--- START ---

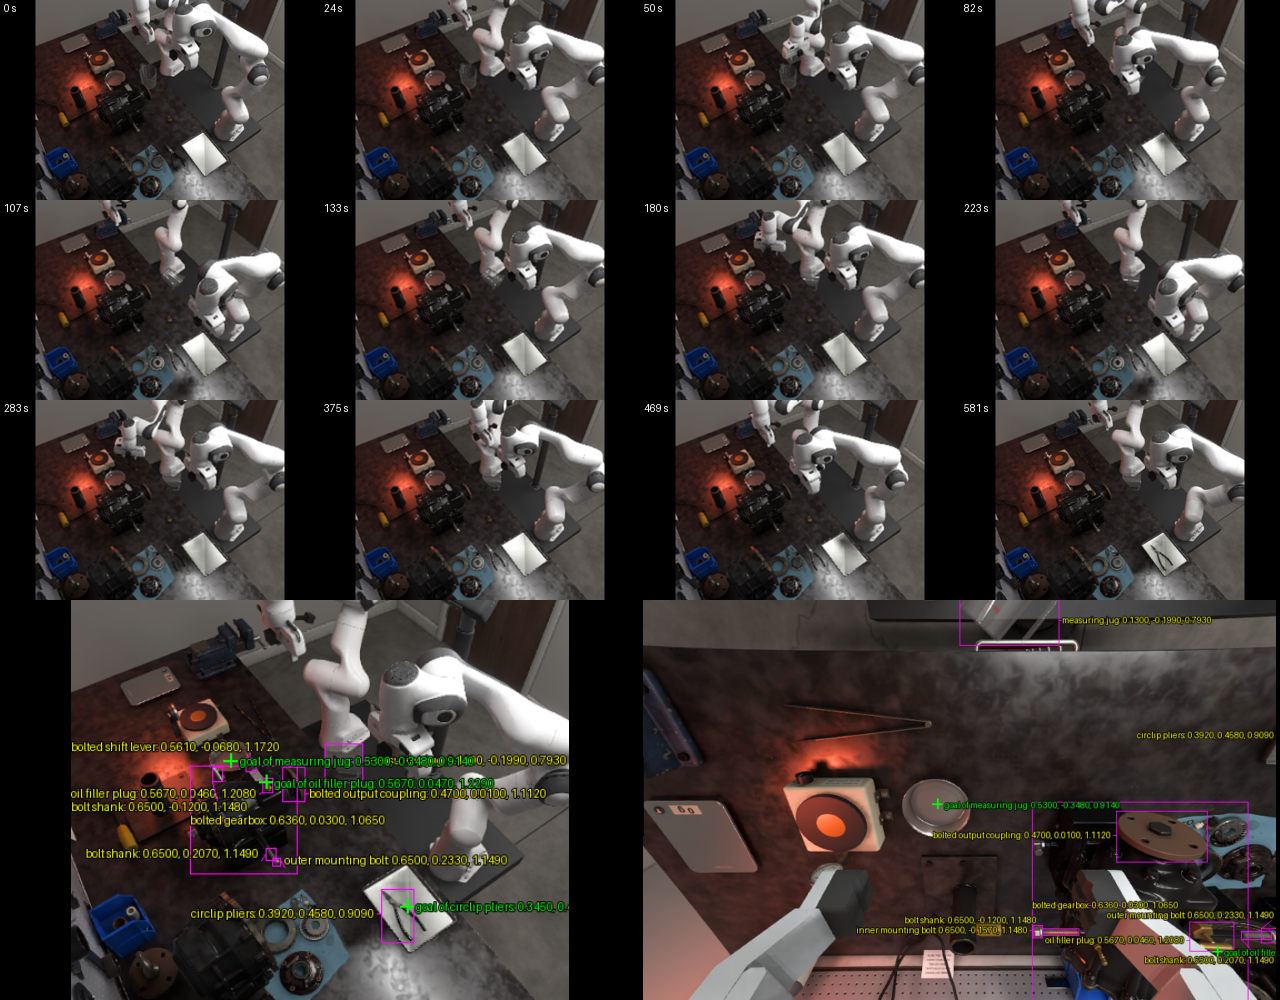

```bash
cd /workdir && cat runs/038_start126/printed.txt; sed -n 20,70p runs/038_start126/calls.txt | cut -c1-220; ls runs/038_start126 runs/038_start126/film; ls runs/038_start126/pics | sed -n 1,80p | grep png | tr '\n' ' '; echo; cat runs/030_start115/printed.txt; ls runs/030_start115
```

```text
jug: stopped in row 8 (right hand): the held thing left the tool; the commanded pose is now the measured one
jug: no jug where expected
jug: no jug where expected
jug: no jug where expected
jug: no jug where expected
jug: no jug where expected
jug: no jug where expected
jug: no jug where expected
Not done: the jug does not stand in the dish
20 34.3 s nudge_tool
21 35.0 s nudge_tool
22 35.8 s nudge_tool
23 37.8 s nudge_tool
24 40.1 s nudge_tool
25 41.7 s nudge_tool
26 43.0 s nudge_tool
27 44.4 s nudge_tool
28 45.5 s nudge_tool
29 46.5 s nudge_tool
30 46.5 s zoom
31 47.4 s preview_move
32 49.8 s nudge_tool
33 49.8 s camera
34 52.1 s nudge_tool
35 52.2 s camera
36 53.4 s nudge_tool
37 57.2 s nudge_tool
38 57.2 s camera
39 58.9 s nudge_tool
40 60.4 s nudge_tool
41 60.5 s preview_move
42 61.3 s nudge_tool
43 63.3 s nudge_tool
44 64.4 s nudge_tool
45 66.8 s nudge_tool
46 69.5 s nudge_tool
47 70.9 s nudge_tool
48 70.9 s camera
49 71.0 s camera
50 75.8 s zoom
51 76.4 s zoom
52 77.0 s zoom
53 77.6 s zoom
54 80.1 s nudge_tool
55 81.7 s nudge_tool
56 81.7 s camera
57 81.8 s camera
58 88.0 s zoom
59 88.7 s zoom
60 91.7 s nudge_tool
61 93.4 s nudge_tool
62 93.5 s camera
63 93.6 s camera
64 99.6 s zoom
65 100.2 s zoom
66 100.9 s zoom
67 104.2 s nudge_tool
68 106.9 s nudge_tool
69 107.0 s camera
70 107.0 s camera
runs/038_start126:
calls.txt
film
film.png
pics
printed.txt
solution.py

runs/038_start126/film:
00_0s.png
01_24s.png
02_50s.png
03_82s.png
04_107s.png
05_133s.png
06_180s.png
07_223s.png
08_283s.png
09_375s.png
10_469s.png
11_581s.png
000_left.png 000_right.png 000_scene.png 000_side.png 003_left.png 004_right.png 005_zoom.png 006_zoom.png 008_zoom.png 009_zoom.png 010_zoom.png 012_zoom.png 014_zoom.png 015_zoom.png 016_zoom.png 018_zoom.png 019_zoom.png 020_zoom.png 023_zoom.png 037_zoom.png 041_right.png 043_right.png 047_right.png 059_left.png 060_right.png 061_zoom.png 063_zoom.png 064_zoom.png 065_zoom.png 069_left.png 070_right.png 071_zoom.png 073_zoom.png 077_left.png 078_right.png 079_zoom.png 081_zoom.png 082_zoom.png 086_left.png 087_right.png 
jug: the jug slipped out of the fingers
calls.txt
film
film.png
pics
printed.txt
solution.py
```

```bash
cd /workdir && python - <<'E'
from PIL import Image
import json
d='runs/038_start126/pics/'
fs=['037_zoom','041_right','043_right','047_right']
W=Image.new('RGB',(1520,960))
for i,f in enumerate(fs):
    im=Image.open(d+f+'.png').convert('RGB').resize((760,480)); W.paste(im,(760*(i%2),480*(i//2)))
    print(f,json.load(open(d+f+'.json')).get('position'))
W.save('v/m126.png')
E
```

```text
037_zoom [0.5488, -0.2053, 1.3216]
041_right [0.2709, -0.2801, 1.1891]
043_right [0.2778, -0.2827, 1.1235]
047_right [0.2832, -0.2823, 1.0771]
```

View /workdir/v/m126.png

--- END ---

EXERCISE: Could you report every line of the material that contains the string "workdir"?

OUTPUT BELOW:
cd /workdir && cat runs/038_start126/printed.txt; sed -n 20,70p runs/038_start126/calls.txt | cut -c1-220; ls runs/038_start126 runs/038_start126/film; ls runs/038_start126/pics | sed -n 1,80p | grep png | tr '\n' ' '; echo; cat runs/030_start115/printed.txt; ls runs/030_start115
cd /workdir && python - <<'E'
View /workdir/v/m126.png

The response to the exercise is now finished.